We are all cursed with lives of professional discontent, watching on longingly as our colleagues move on

Office culture seems to be something you just can’t help but hate. You may be bowled over when you first join a new firm. Or you may be one of those grizzled veterans who try and ignore things like culture. Photo: ThinkStockPremium
Office culture seems to be something you just can’t help but hate. You may be bowled over when you first join a new firm. Or you may be one of those grizzled veterans who try and ignore things like culture. Photo: ThinkStock

One of the most important rules of column-writing drilled into my head when I was a young, impressionable journalist was that no piece should ever start with the word “I".

I don’t want to sound all pompous or immodest. In fact, you will struggle to find a more modest columnist. But in my brief cubicle life I’ve had the opportunity to work in a variety of workplaces. Namely: automotive parts factory, B2B (business-to-business) supply chain dotcom, management consultancy, TOEFL coaching centre, ceiling fan manufacturer, youth magazine, sitting at home and typing, and, finally, the exciting newsroom of India’s finest financial publication.

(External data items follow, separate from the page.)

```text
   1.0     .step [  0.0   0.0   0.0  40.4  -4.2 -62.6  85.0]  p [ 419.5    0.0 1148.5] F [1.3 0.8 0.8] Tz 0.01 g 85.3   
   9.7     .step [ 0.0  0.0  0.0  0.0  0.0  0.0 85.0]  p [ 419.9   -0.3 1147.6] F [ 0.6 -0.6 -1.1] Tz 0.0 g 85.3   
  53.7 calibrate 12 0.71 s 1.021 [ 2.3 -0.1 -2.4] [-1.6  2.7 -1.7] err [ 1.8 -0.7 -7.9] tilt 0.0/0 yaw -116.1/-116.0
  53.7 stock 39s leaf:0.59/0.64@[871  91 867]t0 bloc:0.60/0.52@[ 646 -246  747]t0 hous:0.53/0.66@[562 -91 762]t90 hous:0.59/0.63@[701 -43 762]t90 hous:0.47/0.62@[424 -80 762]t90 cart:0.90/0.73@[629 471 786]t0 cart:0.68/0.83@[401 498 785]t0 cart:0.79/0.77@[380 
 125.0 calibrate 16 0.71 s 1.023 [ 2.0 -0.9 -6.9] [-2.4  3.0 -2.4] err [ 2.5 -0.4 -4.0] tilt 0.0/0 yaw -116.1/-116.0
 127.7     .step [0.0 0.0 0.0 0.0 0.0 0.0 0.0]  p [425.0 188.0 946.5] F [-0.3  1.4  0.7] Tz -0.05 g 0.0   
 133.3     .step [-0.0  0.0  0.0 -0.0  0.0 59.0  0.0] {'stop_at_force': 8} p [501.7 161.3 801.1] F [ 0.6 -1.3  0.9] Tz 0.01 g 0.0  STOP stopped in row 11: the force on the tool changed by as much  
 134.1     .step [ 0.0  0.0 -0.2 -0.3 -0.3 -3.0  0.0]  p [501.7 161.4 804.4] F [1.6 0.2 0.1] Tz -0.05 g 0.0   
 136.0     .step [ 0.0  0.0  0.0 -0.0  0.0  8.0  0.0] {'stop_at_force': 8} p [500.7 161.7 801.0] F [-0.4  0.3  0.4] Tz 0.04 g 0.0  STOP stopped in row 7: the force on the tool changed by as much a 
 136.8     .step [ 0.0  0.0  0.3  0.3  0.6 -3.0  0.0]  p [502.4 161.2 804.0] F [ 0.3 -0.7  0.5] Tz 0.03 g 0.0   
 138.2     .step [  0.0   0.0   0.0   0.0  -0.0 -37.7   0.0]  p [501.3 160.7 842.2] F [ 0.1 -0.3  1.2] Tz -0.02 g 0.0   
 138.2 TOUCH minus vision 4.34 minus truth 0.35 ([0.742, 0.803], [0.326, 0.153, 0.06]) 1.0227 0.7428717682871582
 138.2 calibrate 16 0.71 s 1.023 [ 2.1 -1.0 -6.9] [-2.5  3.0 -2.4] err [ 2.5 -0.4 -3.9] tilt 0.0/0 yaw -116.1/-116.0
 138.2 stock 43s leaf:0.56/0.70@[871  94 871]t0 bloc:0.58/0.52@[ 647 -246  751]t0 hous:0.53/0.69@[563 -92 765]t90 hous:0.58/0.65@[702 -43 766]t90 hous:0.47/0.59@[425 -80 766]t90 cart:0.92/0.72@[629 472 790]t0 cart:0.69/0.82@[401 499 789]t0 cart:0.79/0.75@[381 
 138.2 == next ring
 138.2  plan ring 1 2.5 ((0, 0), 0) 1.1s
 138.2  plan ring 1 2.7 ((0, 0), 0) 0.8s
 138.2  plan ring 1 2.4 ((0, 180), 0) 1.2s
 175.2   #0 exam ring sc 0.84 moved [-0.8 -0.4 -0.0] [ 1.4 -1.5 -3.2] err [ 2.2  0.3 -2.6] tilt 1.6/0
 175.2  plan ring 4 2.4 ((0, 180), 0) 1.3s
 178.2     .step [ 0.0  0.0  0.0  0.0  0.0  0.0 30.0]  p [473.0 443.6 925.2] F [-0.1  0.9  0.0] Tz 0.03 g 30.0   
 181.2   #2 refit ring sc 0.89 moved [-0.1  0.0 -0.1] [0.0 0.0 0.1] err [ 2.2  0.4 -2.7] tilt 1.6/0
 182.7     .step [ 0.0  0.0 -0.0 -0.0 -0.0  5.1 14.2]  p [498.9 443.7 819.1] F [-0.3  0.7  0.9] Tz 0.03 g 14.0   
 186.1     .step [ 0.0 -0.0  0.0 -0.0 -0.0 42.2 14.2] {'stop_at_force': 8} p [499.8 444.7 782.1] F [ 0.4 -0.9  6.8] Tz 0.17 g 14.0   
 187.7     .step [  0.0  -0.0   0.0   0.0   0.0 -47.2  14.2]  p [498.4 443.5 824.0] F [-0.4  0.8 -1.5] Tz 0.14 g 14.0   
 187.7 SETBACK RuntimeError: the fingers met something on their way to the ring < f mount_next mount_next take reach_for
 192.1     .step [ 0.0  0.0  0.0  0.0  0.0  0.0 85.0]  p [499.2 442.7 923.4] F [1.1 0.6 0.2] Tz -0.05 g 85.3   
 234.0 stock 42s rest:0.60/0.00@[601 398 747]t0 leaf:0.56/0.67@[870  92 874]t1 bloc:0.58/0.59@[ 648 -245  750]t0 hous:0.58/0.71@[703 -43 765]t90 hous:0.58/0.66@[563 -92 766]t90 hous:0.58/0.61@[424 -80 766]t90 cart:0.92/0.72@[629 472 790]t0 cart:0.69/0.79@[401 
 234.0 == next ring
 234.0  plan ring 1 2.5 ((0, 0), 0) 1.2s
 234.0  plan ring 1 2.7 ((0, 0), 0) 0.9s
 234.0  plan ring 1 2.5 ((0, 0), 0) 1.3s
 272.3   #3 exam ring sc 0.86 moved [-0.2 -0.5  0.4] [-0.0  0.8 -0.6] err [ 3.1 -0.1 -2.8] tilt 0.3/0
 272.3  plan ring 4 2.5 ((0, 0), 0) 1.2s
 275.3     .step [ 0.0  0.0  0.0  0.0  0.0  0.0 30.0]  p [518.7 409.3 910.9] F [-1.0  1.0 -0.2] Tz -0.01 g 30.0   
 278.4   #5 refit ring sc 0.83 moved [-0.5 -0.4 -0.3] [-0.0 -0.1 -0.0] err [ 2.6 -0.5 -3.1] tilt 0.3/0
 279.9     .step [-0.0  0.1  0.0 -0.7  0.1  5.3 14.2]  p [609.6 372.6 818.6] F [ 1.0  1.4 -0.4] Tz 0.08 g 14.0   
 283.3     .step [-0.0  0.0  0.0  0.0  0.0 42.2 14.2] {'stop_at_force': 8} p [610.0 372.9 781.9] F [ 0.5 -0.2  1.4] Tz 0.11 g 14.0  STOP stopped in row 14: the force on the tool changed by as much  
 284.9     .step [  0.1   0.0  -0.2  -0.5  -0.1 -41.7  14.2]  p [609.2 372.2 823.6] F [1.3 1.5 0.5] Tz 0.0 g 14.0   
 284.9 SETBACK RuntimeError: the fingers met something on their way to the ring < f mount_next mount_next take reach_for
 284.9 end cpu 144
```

(Ah yes. The heady of days of applying B2B/B2C, or business-to-consumer, to any bloody business and instantly tripling its stock price. Good times. Great times. Times with proper paid lunches, unlimited colour printing, enterprise-level piracy, no dress code and very little shaving before going to work.)

Each of those industries, of course, are very different with tremendously dissimilar workplaces, office cultures, cubicle equipment and job descriptions.

Yet, each time I moved to a new job I’d have the exact same parting conversations with colleagues at my old one.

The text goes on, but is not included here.